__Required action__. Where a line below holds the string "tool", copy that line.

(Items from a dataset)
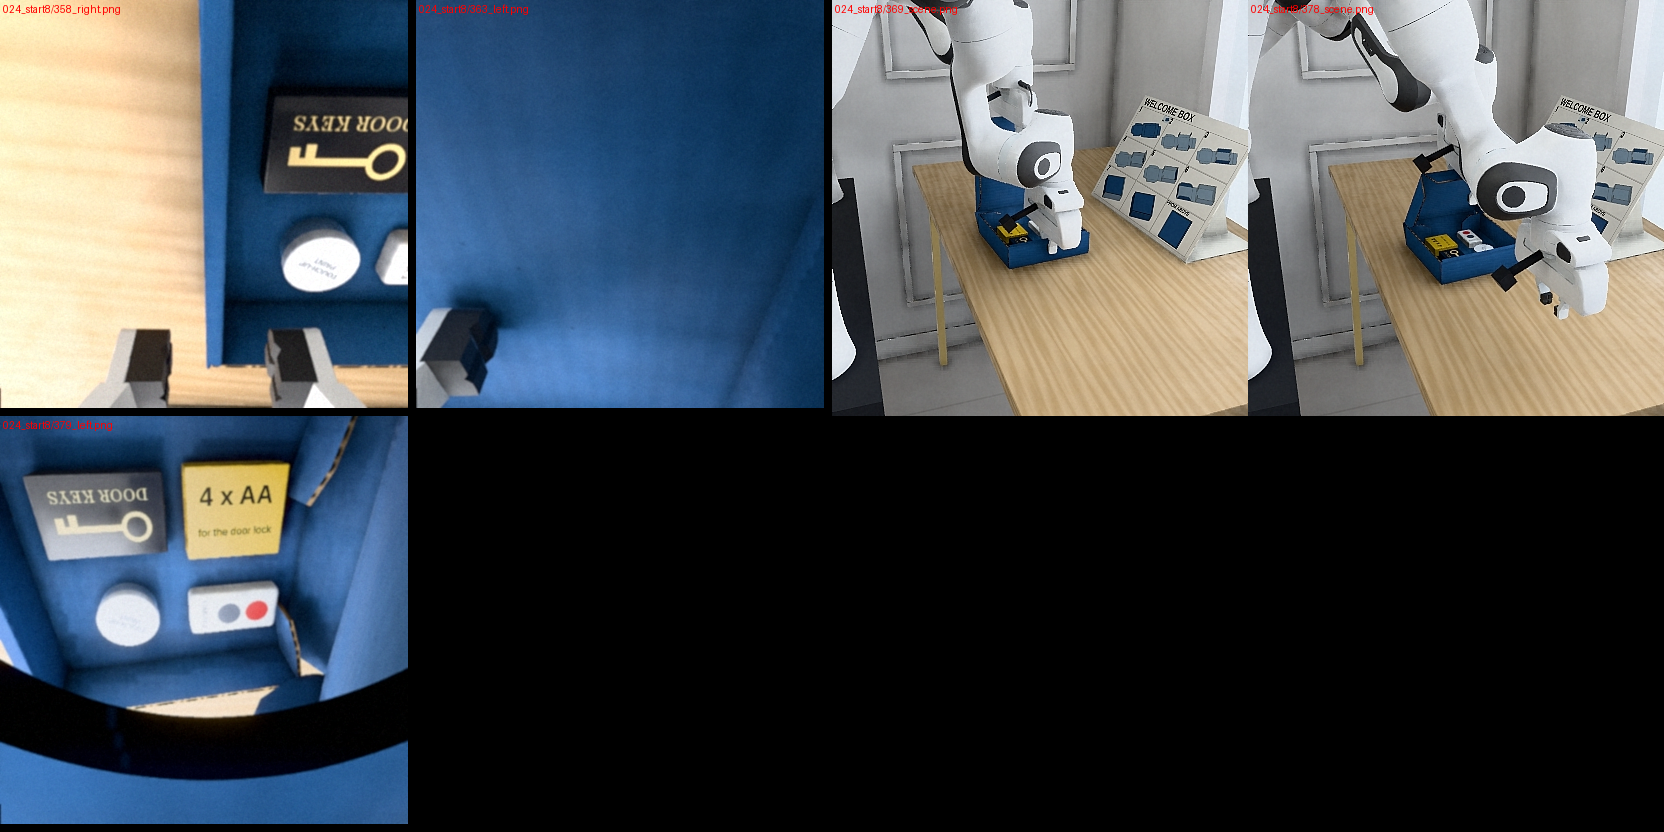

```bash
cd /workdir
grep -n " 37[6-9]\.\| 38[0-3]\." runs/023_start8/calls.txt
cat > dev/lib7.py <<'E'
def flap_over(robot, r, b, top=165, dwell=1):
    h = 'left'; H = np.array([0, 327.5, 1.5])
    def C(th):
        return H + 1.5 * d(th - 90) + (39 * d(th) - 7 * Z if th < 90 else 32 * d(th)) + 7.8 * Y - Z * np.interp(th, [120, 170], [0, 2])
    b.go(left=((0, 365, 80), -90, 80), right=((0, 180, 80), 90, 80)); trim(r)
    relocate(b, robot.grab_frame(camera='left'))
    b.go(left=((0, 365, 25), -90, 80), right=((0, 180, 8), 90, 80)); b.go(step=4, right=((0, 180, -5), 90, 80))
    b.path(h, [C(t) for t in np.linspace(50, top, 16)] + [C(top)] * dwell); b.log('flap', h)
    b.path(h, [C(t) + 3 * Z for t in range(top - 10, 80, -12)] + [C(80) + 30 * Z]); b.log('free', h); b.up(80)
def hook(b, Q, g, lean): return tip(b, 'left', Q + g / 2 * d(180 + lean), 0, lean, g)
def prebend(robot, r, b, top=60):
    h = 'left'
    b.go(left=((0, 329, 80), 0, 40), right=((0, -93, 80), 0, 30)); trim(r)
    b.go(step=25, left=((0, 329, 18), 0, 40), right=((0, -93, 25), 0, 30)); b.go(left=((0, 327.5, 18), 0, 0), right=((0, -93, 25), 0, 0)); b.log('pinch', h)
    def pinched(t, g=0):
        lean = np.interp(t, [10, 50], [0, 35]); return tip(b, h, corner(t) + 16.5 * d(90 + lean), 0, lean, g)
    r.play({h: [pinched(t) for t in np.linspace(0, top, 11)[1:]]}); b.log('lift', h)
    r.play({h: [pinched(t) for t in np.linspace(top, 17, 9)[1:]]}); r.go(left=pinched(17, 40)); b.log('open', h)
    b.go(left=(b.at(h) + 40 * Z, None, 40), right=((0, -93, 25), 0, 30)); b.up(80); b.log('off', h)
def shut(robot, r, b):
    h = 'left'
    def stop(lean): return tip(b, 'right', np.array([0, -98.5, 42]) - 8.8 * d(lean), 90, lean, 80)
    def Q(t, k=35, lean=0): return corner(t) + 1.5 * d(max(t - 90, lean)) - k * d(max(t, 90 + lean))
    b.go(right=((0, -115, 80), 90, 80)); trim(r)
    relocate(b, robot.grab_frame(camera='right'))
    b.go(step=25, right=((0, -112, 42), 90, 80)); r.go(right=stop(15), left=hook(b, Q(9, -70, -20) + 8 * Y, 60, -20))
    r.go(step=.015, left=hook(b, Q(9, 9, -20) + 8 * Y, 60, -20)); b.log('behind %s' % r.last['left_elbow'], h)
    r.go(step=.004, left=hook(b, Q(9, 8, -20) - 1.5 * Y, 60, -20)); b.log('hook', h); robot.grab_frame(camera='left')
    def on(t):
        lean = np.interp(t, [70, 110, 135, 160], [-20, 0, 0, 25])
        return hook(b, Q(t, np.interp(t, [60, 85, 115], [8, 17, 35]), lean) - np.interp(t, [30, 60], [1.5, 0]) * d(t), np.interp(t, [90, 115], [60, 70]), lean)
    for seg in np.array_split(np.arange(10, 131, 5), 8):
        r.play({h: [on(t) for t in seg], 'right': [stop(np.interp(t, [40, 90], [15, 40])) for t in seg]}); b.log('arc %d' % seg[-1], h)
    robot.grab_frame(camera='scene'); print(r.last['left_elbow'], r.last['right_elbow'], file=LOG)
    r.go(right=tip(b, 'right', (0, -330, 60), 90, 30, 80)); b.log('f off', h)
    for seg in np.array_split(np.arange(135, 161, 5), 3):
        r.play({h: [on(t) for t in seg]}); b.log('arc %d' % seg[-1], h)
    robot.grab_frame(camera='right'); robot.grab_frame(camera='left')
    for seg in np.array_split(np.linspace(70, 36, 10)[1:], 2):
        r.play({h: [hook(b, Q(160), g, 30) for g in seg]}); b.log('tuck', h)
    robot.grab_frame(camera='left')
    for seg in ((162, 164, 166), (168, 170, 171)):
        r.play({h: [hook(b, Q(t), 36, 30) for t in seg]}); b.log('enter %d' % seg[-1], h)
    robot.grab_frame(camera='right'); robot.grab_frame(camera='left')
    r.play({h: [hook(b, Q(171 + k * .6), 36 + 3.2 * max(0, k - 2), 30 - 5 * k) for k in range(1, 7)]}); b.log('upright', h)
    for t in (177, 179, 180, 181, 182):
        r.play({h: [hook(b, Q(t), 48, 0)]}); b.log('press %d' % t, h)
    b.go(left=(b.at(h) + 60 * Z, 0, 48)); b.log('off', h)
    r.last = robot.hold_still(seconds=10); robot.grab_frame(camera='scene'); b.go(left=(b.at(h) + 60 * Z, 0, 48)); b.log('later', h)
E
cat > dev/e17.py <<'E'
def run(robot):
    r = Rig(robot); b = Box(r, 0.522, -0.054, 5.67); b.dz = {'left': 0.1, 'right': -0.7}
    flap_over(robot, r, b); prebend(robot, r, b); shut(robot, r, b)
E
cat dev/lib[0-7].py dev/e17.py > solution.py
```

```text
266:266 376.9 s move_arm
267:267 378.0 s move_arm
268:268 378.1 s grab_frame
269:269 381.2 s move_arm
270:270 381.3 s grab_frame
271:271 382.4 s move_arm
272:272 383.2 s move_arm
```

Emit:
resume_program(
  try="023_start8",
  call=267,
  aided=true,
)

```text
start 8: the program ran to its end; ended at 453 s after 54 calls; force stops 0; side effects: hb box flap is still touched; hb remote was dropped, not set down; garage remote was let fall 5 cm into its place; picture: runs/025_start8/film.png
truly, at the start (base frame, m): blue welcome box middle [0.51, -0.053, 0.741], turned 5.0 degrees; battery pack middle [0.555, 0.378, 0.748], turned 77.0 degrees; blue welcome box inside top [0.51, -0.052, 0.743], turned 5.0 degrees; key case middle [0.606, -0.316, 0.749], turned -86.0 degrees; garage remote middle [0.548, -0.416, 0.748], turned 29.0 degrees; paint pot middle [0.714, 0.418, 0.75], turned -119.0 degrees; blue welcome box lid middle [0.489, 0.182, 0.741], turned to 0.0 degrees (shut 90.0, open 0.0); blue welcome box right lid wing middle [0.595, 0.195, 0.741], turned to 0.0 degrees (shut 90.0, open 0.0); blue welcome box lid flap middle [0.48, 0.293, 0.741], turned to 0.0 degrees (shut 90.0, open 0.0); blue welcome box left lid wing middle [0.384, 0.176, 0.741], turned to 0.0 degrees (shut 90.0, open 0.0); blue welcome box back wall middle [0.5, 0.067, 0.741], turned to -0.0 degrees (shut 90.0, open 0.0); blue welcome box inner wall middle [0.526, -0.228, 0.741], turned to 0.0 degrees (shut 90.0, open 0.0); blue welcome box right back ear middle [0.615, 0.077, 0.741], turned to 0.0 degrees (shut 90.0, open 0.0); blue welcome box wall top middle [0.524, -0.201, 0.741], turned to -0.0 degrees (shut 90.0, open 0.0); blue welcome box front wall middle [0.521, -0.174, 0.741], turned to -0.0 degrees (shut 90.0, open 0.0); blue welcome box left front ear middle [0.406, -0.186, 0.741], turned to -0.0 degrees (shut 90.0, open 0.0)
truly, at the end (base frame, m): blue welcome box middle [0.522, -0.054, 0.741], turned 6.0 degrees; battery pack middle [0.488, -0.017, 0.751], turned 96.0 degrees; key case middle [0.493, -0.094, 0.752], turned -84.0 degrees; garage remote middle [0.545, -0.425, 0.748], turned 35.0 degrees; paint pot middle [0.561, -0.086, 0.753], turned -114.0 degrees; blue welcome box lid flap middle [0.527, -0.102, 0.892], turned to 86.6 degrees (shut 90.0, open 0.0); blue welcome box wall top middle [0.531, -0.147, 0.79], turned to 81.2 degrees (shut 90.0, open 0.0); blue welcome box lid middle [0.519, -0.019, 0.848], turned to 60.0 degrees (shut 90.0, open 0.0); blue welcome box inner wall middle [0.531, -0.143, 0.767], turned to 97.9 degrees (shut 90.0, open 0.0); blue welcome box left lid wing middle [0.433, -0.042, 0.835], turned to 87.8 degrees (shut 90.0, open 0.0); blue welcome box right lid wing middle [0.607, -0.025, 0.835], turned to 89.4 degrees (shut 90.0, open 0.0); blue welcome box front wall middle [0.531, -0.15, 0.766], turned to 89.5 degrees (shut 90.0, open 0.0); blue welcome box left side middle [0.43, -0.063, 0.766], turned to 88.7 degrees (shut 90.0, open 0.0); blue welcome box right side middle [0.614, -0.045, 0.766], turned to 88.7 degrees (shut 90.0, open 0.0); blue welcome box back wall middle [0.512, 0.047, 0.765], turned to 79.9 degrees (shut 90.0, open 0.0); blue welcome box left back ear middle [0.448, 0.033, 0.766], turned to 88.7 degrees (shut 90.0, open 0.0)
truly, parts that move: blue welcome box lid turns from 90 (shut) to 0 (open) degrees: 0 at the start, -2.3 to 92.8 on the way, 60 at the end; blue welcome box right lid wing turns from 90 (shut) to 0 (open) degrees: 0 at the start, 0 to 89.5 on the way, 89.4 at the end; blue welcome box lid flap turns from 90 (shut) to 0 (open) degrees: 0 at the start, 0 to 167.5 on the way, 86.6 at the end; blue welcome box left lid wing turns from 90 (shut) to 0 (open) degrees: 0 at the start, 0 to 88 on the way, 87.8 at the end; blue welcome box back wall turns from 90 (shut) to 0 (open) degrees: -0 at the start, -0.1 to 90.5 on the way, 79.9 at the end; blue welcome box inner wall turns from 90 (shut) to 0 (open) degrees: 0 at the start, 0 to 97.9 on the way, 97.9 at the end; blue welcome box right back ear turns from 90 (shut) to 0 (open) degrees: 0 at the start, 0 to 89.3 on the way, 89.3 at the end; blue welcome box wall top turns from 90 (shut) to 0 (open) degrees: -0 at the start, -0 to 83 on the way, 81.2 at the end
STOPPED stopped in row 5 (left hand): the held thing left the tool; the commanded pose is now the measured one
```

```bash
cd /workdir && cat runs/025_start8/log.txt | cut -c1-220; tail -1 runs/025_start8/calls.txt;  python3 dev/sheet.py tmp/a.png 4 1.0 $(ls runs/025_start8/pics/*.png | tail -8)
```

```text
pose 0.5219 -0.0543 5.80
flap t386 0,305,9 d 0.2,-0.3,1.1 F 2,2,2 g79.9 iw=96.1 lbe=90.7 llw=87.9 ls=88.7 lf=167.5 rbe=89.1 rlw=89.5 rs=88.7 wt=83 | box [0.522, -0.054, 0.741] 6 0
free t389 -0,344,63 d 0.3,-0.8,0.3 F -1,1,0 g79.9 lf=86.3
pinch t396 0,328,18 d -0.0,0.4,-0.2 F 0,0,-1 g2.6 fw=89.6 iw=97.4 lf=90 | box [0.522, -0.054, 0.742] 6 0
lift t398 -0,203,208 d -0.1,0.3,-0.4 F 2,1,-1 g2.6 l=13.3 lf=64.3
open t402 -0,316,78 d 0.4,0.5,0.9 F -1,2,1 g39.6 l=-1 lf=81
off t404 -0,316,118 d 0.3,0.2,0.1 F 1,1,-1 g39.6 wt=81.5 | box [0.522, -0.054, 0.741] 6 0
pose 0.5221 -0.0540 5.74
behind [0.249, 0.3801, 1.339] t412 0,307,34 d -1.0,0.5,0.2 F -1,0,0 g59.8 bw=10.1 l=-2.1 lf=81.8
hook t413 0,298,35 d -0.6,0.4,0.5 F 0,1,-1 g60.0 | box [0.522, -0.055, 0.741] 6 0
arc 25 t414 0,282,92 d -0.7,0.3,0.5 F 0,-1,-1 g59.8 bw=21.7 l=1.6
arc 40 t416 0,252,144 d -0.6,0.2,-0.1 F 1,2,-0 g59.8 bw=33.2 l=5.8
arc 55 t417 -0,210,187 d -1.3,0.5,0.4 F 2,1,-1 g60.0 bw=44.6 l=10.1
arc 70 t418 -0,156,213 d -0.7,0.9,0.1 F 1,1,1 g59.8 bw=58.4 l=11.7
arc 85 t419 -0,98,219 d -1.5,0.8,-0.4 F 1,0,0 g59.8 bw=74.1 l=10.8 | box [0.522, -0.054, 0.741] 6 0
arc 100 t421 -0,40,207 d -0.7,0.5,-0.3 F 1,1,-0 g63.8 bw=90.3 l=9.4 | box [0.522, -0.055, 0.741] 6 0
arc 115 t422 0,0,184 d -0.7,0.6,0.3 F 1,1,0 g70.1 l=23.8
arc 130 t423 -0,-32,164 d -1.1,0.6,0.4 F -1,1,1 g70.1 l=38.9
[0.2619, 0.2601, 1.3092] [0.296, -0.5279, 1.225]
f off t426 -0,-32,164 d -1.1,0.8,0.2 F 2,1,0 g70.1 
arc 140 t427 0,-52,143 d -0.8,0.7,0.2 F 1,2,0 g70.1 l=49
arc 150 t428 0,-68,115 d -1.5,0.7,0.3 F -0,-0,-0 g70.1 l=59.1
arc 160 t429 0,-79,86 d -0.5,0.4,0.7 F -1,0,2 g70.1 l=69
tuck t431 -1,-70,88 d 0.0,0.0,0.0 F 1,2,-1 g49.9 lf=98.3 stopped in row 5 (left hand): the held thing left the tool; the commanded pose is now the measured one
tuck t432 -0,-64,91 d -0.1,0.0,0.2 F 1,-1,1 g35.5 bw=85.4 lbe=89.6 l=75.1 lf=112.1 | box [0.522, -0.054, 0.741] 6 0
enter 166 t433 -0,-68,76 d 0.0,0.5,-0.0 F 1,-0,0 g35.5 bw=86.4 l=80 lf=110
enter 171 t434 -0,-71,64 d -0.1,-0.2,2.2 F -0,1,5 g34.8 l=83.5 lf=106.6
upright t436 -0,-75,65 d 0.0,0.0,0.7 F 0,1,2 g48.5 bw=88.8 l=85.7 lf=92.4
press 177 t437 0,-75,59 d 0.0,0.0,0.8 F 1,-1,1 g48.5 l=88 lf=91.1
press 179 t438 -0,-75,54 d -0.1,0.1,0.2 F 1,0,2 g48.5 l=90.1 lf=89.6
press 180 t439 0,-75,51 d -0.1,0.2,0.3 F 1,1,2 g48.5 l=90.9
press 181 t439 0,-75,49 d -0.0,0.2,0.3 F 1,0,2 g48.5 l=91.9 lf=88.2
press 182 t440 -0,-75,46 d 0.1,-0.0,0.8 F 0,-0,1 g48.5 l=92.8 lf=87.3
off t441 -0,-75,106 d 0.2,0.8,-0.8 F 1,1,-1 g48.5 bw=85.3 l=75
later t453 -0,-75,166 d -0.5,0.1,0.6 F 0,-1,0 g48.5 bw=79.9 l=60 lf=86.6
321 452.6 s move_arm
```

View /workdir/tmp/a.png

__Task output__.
STOPPED stopped in row 5 (left hand): the held thing left the tool; the commanded pose is now the measured one
tuck t431 -1,-70,88 d 0.0,0.0,0.0 F 1,2,-1 g49.9 lf=98.3 stopped in row 5 (left hand): the held thing left the tool; the commanded pose is now the measured one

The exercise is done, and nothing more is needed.